In each case, becoming aware of the sources for our discomfort can help us move beyond a superficial consideration of the issues. In particular, asking a series of metacognitive questions can help uncover whether the discomfort is healthy (e.g., struggle with unfamiliar or difficult material) or unhealthy (e.g., blocked by entrenched beliefs, peer pressure, self-interest, or an inability to look in the mirror).

Questions we might ask our students (or even ourselves):

  • To what extent is my thinking on particular issue being influenced by my firmly held beliefs, the views of my peers, self-interest, a reluctance to take an honest look in the mirror, or concerns about the need revise my entire ethical system?
  • Am I taking the moral issue under consideration seriously? Why or why not?
  • Would I be willing to change my stance if the argument was compelling? Why or why not?
  • Is there something about the view that I cannot bring myself to consider?

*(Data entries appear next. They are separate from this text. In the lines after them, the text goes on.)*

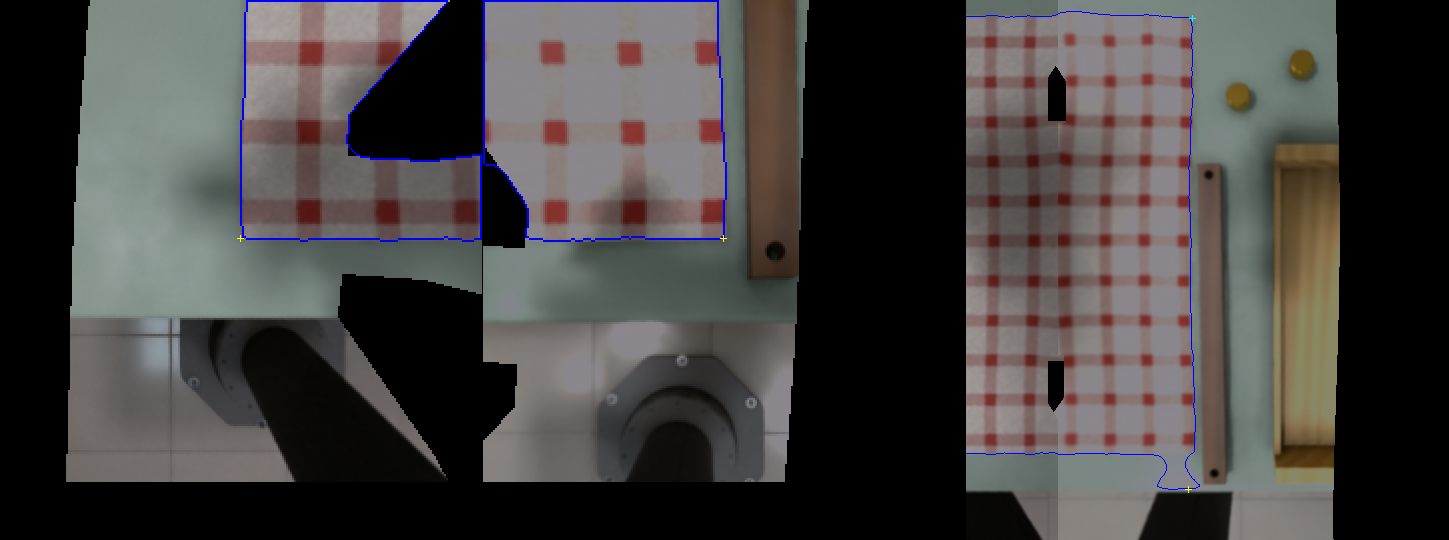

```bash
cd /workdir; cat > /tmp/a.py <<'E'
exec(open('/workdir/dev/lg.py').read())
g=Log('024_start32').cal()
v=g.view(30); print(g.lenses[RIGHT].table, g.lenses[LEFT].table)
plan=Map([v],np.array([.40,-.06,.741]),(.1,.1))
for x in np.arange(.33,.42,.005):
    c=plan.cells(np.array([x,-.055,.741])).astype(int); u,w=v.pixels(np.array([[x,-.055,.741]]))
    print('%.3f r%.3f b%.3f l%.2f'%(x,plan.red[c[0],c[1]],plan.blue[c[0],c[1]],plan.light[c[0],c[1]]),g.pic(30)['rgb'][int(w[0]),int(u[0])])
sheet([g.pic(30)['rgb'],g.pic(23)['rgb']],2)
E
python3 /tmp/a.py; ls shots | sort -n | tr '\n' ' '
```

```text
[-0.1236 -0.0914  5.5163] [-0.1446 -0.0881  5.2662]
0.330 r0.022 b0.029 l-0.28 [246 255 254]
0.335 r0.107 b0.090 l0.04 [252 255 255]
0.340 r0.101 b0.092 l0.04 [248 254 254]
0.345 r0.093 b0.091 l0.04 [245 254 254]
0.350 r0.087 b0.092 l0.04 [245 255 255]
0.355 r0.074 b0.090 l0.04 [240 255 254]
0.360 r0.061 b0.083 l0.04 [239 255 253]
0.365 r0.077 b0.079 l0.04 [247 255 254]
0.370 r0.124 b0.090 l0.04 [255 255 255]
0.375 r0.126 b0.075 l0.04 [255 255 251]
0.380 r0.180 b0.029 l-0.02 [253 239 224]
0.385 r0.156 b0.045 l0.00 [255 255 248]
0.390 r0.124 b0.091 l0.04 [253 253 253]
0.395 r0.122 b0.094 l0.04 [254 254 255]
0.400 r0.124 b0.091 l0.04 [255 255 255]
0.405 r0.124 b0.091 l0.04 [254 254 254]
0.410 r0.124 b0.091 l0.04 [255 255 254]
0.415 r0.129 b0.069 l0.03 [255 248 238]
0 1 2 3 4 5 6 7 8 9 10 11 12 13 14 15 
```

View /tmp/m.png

If so, what?

While awareness of our various blind spots and areas of discomfort will not automatically improve the quality of discussion, it can pave the way for a more meaningful consideration of the issues. As such, metacognitive awareness can facilitate healthy engagement with moral issues.

Reference:

Vygotsky, L. S. (1978). Mind and society: The development of higher mental processes. Cambridge, MA: Harvard University Press.